Constant exposure to artificial light may have a number of negative health consequences, scientists have warned. They say that to be in good shape, switching off the lights at regular intervals may be as important as eating healthy food or exercising frequently.
Previous studies have indicated that light pollution and the use of artificial lighting around the world at night disrupts our circadian rhythm − our 24-hour cycle of physiological processes − and is a risk factor for bone deterioration.

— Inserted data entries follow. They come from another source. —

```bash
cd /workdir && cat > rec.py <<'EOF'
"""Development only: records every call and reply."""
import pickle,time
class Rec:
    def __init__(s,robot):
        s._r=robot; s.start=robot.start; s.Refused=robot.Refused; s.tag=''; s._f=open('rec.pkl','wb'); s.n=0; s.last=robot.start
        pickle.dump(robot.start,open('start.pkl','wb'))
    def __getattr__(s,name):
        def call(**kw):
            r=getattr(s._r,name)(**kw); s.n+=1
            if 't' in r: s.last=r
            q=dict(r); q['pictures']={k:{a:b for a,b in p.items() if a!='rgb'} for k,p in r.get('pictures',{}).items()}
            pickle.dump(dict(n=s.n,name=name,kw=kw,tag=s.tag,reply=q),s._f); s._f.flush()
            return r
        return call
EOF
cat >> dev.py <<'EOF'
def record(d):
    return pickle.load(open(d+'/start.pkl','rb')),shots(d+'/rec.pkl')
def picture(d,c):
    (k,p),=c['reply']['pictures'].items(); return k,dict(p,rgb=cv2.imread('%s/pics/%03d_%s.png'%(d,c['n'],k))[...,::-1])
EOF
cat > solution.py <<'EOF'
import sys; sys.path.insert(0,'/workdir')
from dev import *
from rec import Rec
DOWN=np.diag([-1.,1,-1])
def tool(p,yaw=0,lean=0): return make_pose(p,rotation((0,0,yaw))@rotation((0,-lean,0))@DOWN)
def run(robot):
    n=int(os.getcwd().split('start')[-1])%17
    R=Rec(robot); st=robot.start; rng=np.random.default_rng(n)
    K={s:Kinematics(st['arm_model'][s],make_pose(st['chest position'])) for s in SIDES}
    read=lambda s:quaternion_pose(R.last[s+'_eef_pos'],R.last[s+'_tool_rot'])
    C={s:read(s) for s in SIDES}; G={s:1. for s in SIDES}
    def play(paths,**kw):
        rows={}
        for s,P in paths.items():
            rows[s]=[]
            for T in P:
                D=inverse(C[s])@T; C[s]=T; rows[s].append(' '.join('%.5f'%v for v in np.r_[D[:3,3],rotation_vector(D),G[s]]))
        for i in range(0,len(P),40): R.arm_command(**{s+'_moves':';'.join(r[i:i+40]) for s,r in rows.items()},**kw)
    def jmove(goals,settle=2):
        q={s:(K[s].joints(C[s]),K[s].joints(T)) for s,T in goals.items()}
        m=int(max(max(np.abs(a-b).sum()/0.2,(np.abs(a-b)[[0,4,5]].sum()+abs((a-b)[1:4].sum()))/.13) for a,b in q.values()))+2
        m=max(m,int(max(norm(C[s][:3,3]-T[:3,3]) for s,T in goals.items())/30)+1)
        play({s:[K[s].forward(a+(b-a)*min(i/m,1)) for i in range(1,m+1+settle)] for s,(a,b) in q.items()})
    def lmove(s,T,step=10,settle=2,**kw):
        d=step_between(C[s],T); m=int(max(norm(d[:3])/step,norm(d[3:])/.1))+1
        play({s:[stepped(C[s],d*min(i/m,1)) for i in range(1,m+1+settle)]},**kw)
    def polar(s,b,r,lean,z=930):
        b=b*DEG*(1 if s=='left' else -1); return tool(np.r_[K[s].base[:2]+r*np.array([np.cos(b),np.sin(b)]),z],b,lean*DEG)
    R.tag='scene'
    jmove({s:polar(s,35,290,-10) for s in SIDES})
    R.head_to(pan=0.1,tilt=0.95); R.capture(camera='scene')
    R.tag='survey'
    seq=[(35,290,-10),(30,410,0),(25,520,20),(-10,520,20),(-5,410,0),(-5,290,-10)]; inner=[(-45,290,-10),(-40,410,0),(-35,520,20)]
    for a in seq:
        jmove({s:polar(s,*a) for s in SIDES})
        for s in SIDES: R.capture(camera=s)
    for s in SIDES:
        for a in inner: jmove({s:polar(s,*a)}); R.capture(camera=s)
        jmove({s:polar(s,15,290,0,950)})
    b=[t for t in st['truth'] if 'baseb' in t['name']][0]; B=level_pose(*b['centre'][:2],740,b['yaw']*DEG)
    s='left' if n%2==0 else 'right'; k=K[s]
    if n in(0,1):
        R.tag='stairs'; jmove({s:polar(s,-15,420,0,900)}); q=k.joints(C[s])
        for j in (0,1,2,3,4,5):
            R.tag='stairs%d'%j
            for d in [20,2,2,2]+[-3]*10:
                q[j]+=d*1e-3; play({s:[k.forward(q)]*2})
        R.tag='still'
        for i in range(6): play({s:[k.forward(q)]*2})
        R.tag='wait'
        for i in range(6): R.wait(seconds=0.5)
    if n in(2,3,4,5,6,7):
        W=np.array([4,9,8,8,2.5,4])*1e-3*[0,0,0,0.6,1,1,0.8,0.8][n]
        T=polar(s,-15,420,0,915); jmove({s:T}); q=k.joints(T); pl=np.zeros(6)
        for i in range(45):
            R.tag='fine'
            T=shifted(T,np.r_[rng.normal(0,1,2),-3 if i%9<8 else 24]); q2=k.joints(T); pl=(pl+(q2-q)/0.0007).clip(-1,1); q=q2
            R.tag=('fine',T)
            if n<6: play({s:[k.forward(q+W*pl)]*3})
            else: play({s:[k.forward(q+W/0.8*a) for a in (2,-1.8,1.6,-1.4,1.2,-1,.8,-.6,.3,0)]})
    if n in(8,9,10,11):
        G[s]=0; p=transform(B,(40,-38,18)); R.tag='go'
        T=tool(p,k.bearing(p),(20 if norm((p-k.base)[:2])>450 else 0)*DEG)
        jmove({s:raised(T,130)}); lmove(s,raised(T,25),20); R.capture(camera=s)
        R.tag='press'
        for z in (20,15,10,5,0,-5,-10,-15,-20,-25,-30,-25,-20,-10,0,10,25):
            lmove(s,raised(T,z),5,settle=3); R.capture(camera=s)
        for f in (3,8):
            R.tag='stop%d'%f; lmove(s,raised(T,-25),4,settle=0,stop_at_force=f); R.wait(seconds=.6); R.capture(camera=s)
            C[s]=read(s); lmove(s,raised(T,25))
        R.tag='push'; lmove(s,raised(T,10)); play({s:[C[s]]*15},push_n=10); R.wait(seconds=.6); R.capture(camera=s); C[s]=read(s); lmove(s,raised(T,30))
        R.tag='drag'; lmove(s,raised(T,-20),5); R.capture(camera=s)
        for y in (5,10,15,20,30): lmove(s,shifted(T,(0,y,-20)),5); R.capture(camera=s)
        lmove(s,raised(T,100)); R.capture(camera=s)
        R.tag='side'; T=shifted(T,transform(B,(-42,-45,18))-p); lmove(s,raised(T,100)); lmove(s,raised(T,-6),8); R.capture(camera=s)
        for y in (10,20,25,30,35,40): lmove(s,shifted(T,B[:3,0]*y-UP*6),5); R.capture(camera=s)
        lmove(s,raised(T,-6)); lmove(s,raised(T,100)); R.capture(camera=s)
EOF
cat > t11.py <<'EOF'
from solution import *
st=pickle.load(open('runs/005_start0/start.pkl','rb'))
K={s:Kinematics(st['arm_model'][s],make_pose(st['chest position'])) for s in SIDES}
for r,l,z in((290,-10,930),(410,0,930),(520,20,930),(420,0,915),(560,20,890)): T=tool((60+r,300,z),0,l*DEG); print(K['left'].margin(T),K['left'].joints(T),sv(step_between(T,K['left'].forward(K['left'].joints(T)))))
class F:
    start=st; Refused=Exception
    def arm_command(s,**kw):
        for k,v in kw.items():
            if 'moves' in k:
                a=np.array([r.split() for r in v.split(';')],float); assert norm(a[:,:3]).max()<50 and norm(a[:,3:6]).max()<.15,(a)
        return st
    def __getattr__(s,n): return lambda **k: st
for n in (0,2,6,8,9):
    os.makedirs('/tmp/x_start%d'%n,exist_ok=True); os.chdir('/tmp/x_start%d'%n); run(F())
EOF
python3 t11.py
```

This recent study, published in Current Biology and conducted on mice, comes up with similar findings, suggesting that prolonged exposure to artificial light can lead to pro-inflammatory activation of the immune system, muscle loss and early signs of osteoporosis.
"Our study shows that the environmental light-dark cycle is important for health," says lead author Johanna Meijer of Leiden University Medical Center in the Netherlands.
"We showed that the absence of environmental rhythms leads to severe disruption of a wide variety of health parameters."
Mice exposed to light
The scientists worked with mice in their lab, exposing them to light around the clock for 24 weeks and then assessing several major health parameters.
They first measured the brain activity and found out that constant light exposure had an impact on the suprachiasmatic nuclei – the brain cells that control the circadian cycles. The normal rhythmic patterns in the suprachiasmatic nuclei were indeed reduced by 70% after prolonged light exposure.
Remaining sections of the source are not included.